Instapundit should run for President. I'd love to see the stuff raked up about him.

Bad side: This, I suppose, does rather seem at odds with Dean's stance on Iraq from a purely humanitarian viewpoint. I think we're all aware by now that there are one or two other factors (not that there weren't in Bosnia, but one always had the impression that Iraq was more of an agenda).

Good side: From MY point of view, this shows Dean isn't so much of a peacenik that he doesn't care what goes on abroad. In fact, this bit of information would probably make me vote for him. Were I able to, etc. etc.
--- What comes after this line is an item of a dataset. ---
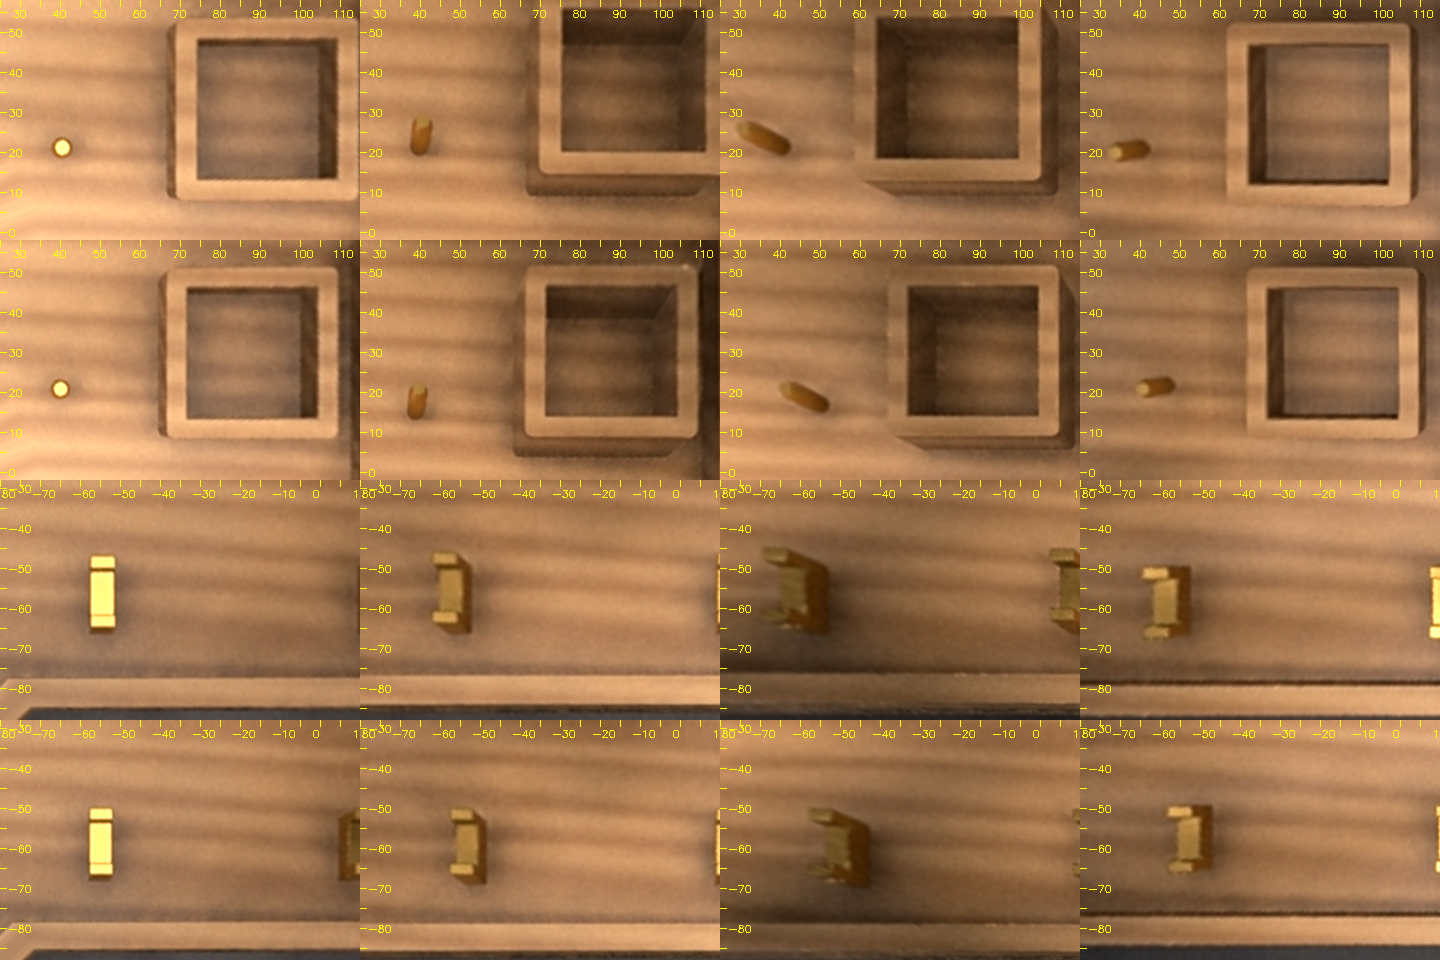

Kevin Drum pointed out that Dean doesn't actually come out in favor of a full scale invasion in the letter.

I just posted this in his comments--

"Here are some additional distinctions you can make between Bosnia and Iraq:

1. genocide happening right now v. past genocide
2. much more at stake in Iraq as far as national security. No matter how much you support humanitarian you would not support one in say, North Korea or behind the Iron Curtain if it means someone's going to get nuked. Iraq's less extreme, but still unusally dangerous and counterproductive as far as national security for a humanitarian intervenion.
3. multilateral options exhausted v. multilateral options given lip service."

Yeah. Do your letter writing, Katherine - it'd be good to have this guy in the top office.

The Dean comment is weird because it suggests that we should use our military when it doesn't really matter.

Katherine, I don't see how your 'someone going to get nuked' comment helps Dean's case. So shouldn't we stop proliferation? Isn't the UN really bad at it? (See North Korea, Libya, etc.) In fact isn't it the Dean attitude the type of policy which allowed North Korea to become a nuclear power in the first place?

I don't understand. My comment meant, you do not launch a humanitarian intervention when it will trigger a nuclear war. It was made under the assumption that North Korea as a few nuclear weapons and it would use them on Seoul. It's an extreme example of the general point: it's one thing to intervene for humanitarian reasons when it's strategically netural; it's another to intervene when it's strategically harmful. Dean, and I, believe the Iraq war is in the strategically harmful category.

You tend to argue against things I am not saying. I don't think it's deliberate, but it's certainly frustrating.